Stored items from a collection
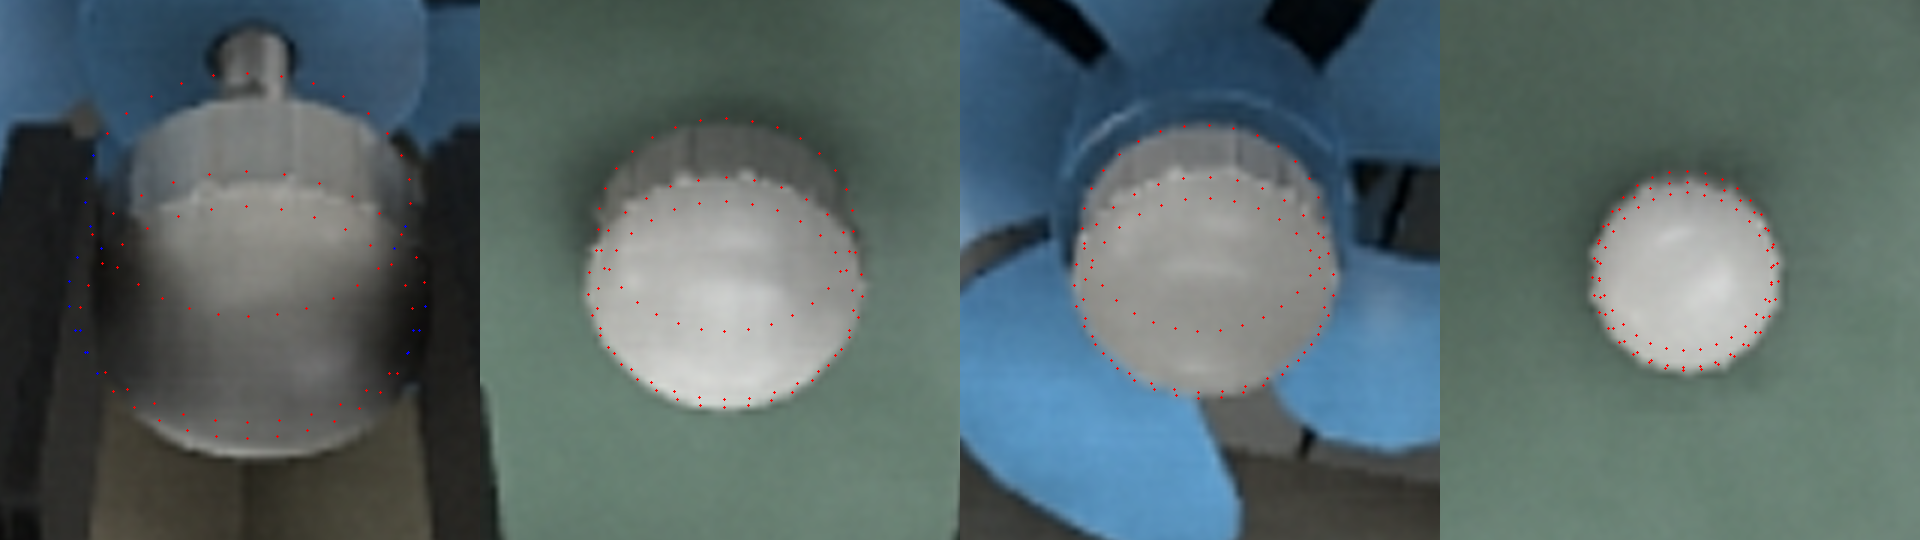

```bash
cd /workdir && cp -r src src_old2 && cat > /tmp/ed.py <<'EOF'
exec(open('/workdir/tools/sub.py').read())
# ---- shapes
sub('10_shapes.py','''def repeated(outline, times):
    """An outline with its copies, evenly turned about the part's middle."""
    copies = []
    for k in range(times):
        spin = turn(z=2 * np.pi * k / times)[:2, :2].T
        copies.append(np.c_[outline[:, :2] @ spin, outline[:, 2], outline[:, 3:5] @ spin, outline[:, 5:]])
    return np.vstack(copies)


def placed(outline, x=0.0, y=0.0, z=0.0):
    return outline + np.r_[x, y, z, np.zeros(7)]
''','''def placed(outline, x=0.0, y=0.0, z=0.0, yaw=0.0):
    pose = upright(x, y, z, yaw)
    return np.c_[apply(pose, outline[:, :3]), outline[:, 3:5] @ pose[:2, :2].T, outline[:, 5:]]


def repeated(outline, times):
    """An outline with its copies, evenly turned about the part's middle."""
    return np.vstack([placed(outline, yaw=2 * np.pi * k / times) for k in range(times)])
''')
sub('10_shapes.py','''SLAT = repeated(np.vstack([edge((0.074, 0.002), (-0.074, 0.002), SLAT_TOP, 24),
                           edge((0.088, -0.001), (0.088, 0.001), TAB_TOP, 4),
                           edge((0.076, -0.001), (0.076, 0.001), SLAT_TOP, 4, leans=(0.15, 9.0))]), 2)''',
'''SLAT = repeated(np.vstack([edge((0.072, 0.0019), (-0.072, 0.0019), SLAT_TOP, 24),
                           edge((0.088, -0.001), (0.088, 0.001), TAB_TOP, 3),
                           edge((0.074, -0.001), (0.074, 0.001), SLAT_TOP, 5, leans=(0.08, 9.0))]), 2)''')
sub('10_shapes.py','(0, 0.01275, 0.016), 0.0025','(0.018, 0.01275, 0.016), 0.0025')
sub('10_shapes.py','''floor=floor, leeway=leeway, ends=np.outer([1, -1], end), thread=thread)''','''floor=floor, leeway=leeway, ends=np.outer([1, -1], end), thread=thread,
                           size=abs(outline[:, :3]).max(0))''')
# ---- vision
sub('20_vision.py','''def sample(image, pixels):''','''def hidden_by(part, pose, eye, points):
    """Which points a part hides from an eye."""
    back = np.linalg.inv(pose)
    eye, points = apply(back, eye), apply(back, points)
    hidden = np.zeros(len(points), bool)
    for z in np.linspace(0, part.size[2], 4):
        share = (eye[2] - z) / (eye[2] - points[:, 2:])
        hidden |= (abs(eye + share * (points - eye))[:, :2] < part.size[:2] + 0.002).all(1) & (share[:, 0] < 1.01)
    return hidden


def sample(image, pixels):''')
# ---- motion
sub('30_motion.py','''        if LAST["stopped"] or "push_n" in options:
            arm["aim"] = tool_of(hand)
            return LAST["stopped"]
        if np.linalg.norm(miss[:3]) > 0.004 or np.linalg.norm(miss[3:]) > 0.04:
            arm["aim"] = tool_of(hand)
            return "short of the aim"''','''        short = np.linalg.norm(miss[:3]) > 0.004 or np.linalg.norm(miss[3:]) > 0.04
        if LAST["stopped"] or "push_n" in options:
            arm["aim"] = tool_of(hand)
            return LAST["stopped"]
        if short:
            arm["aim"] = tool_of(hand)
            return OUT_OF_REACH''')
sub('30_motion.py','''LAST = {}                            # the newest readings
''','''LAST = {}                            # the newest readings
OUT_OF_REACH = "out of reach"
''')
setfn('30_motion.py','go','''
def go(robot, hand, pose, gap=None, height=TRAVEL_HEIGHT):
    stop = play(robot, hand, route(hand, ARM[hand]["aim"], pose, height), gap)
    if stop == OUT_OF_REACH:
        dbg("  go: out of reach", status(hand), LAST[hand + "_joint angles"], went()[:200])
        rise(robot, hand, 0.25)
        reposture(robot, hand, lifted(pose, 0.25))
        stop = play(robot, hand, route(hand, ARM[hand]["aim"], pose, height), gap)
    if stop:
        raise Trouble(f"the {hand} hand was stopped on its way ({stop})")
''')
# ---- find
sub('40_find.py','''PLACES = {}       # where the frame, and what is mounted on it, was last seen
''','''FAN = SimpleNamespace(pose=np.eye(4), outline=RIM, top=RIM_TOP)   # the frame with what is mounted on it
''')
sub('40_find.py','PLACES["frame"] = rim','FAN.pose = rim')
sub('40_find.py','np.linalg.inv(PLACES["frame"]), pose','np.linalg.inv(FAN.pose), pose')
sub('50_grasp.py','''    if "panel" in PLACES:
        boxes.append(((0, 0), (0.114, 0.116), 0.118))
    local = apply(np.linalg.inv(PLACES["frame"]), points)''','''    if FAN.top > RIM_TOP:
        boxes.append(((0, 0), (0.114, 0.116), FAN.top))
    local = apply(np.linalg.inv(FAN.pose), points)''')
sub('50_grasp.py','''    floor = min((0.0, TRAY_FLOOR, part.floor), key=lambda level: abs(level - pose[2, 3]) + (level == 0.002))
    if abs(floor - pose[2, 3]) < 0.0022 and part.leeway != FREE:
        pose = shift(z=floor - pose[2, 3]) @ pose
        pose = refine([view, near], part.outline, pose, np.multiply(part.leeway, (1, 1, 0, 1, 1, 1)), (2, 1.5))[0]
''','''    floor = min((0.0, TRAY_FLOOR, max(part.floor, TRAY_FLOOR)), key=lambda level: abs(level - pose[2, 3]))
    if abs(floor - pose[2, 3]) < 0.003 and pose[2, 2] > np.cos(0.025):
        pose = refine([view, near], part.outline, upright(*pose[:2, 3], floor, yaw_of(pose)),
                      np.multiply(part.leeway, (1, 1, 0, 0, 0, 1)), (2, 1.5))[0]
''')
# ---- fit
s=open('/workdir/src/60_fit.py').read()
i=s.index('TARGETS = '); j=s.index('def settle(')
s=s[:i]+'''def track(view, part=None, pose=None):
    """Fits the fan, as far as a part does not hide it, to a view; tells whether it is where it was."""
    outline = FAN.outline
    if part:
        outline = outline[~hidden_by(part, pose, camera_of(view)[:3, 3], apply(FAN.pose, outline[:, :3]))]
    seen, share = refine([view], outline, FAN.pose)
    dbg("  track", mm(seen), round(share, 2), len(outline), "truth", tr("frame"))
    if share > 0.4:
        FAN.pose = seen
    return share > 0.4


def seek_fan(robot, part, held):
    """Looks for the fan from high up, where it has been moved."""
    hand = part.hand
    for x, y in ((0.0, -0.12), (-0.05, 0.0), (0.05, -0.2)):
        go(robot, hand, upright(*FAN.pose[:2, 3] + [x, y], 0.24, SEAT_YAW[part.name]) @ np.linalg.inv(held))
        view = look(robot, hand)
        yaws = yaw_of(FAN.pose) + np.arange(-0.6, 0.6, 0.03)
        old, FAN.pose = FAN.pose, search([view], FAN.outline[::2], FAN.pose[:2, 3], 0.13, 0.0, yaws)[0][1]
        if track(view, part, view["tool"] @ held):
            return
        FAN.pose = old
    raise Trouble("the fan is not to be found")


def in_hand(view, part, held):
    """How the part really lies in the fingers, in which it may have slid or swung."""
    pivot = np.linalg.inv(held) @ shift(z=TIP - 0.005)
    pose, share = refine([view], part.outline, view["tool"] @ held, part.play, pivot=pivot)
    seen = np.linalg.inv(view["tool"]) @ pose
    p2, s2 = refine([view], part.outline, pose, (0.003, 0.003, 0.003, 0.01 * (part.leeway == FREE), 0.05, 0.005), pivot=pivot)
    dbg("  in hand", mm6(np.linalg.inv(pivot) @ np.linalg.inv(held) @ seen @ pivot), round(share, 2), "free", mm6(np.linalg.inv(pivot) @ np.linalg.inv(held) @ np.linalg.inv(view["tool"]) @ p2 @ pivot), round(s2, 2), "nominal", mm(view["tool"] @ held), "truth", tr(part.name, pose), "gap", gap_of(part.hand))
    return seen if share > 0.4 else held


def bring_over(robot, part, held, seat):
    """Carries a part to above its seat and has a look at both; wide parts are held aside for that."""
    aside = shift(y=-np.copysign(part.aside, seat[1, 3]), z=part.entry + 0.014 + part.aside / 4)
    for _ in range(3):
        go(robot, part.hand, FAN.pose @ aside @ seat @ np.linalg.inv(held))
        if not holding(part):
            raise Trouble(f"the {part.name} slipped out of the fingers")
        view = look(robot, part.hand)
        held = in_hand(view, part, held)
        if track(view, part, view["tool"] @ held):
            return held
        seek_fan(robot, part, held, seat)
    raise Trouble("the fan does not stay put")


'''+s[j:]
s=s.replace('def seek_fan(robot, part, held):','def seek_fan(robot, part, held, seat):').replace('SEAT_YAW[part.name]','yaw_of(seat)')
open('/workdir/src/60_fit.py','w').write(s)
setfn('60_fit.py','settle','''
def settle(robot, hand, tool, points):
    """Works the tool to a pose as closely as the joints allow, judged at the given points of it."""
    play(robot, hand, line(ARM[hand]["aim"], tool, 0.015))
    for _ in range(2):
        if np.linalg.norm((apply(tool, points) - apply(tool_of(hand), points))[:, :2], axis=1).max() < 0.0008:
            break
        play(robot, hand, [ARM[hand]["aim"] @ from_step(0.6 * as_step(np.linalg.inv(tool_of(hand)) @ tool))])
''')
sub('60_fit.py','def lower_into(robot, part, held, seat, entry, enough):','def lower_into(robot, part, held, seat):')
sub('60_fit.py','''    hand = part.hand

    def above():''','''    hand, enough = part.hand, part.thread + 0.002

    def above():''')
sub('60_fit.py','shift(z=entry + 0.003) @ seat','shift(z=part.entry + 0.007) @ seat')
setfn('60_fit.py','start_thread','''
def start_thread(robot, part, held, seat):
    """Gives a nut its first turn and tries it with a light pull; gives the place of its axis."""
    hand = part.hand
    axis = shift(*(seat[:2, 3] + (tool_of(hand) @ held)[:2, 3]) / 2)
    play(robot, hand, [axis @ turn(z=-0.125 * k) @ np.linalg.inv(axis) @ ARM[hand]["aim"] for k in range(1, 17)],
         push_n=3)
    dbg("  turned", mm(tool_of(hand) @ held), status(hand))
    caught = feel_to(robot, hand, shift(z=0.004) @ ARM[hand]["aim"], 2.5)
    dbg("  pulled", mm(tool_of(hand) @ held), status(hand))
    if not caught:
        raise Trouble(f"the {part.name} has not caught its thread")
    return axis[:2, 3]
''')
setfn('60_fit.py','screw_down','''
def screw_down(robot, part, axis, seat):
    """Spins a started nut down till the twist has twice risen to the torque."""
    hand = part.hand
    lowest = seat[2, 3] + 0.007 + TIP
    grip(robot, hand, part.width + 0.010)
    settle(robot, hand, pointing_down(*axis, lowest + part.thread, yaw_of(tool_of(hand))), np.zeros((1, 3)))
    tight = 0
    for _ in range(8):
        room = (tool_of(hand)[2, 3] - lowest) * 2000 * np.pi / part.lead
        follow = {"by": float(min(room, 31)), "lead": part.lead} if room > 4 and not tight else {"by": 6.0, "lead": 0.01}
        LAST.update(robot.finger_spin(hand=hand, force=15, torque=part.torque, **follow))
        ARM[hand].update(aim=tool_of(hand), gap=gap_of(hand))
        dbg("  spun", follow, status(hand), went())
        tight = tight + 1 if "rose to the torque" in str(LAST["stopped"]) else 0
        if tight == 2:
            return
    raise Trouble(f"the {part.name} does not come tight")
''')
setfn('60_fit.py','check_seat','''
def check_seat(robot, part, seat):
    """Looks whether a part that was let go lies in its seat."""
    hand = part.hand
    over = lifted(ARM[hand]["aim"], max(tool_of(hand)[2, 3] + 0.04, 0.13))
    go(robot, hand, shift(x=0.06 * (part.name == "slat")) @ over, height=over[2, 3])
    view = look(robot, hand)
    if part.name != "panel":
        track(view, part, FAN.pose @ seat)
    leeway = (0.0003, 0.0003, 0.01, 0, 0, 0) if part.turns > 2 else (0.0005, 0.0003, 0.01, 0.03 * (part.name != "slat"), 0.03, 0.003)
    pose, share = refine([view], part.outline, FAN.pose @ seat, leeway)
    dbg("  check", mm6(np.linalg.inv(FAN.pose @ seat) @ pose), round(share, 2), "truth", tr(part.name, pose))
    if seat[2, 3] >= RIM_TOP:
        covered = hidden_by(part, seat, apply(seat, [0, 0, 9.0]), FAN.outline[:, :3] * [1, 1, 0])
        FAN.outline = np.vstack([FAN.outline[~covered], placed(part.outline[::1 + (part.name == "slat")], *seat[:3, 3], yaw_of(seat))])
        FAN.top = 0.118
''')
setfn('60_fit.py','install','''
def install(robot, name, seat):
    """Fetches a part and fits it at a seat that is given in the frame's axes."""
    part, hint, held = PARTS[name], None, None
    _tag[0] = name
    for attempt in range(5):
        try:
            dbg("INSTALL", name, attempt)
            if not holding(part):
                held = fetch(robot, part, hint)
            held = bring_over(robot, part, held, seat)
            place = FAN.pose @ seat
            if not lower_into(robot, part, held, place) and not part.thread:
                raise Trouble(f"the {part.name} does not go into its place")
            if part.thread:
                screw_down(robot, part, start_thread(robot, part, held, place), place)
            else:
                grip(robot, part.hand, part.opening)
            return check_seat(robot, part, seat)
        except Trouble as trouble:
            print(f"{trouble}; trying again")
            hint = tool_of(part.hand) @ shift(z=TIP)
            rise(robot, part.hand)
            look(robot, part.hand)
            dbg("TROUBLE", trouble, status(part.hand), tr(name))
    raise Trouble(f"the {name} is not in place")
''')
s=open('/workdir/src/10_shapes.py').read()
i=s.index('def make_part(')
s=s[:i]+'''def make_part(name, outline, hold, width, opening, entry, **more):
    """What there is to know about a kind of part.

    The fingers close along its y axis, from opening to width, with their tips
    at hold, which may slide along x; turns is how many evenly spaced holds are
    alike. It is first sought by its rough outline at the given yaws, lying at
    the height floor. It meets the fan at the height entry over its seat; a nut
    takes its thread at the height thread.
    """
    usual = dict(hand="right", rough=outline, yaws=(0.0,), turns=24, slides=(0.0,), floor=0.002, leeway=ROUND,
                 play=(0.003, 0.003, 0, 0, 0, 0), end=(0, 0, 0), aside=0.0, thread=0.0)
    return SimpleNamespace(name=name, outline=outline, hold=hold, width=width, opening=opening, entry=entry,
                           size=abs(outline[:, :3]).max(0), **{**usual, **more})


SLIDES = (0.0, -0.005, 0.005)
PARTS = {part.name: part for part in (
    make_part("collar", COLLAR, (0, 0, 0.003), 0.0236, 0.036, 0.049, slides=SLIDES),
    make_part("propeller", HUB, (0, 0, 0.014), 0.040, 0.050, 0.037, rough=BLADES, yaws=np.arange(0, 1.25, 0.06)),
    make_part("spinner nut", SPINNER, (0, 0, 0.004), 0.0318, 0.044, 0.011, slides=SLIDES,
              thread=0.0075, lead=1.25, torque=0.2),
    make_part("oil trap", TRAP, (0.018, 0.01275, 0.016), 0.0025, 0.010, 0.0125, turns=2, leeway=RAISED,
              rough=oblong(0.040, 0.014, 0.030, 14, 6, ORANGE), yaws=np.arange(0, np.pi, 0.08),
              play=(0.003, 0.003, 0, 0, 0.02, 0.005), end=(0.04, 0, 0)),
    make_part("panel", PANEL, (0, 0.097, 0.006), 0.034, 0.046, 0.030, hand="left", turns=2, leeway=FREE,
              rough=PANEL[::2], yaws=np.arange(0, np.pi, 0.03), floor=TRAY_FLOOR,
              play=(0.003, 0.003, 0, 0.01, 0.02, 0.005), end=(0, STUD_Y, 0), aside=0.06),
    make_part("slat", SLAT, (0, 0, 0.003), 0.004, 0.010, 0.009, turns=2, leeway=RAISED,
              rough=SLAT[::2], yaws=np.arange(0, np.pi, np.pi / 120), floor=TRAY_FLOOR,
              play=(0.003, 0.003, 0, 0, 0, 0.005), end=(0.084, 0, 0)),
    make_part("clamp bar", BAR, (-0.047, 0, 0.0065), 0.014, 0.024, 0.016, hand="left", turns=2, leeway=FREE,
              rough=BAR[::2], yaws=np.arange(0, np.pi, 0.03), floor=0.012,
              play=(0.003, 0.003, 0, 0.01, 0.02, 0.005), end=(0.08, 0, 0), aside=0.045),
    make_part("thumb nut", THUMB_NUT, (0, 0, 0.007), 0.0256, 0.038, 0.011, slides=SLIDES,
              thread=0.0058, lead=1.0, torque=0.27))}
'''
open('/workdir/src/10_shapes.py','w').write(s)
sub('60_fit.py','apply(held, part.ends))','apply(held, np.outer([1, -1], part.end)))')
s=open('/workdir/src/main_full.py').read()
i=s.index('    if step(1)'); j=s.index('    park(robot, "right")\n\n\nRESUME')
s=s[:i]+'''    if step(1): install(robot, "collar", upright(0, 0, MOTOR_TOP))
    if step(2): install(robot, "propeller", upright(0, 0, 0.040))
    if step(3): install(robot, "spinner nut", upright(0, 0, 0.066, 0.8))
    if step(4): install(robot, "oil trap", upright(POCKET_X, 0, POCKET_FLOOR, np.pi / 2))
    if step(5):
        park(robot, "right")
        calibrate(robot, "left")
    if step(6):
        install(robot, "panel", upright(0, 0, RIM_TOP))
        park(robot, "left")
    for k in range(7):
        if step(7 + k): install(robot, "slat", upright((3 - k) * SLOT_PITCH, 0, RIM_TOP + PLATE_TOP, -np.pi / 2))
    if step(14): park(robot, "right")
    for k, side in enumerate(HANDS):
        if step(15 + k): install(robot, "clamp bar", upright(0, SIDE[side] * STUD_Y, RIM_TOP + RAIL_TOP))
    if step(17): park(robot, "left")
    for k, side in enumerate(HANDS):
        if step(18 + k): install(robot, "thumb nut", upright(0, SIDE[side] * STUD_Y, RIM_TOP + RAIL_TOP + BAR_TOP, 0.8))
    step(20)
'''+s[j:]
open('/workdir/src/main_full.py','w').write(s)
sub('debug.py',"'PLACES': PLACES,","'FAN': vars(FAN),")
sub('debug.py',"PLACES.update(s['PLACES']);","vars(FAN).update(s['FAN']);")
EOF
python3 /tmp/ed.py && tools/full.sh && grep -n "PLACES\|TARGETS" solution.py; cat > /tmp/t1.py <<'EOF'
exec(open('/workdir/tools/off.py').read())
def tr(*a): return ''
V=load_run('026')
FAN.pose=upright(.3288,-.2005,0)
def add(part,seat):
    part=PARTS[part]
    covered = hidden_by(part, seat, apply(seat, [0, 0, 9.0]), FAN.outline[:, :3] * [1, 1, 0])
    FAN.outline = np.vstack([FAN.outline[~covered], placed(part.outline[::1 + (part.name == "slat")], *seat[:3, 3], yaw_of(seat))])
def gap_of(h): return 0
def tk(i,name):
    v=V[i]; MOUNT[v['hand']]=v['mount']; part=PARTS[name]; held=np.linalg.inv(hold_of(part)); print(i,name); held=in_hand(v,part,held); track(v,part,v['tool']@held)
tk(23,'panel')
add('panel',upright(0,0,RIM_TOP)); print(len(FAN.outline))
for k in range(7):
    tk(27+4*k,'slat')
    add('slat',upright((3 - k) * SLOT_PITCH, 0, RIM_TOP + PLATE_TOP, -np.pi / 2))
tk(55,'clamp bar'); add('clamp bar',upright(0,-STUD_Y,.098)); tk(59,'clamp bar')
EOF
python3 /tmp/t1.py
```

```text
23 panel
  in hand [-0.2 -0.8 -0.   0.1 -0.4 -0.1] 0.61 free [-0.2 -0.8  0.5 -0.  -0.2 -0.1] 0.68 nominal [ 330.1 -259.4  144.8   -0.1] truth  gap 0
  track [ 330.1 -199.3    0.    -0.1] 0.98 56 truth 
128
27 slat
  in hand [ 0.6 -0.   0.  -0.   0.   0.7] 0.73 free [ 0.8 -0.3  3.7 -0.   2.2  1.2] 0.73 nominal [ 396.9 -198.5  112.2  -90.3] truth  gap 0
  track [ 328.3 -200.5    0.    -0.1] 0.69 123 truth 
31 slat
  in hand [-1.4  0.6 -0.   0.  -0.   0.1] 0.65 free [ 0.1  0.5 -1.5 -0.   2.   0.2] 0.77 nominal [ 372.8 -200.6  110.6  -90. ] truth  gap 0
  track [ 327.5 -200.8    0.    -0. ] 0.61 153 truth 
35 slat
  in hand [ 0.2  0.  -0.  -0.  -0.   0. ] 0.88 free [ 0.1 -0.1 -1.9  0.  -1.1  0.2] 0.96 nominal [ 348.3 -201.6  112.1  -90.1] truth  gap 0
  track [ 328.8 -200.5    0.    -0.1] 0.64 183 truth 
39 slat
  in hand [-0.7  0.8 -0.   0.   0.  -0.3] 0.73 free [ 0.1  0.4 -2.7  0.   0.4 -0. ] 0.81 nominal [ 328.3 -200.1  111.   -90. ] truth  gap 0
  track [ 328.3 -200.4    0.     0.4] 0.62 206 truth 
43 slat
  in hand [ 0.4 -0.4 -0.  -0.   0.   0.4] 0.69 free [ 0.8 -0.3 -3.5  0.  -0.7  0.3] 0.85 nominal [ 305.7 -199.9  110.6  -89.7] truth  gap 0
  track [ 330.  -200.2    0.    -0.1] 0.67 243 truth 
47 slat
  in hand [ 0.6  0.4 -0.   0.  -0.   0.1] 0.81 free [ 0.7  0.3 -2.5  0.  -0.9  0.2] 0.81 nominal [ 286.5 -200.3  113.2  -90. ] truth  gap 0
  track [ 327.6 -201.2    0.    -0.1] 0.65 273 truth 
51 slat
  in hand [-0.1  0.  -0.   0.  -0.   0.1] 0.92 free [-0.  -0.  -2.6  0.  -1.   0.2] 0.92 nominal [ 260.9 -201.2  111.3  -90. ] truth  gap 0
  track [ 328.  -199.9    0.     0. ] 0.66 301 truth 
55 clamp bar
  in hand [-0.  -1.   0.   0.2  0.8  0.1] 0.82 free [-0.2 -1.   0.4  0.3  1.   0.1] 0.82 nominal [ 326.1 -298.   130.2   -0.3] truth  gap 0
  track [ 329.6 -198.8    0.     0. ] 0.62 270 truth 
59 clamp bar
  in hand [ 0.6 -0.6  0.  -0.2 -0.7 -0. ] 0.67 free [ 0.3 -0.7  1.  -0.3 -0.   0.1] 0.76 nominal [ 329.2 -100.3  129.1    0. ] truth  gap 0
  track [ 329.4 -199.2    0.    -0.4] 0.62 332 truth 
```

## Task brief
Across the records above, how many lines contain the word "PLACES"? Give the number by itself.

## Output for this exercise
8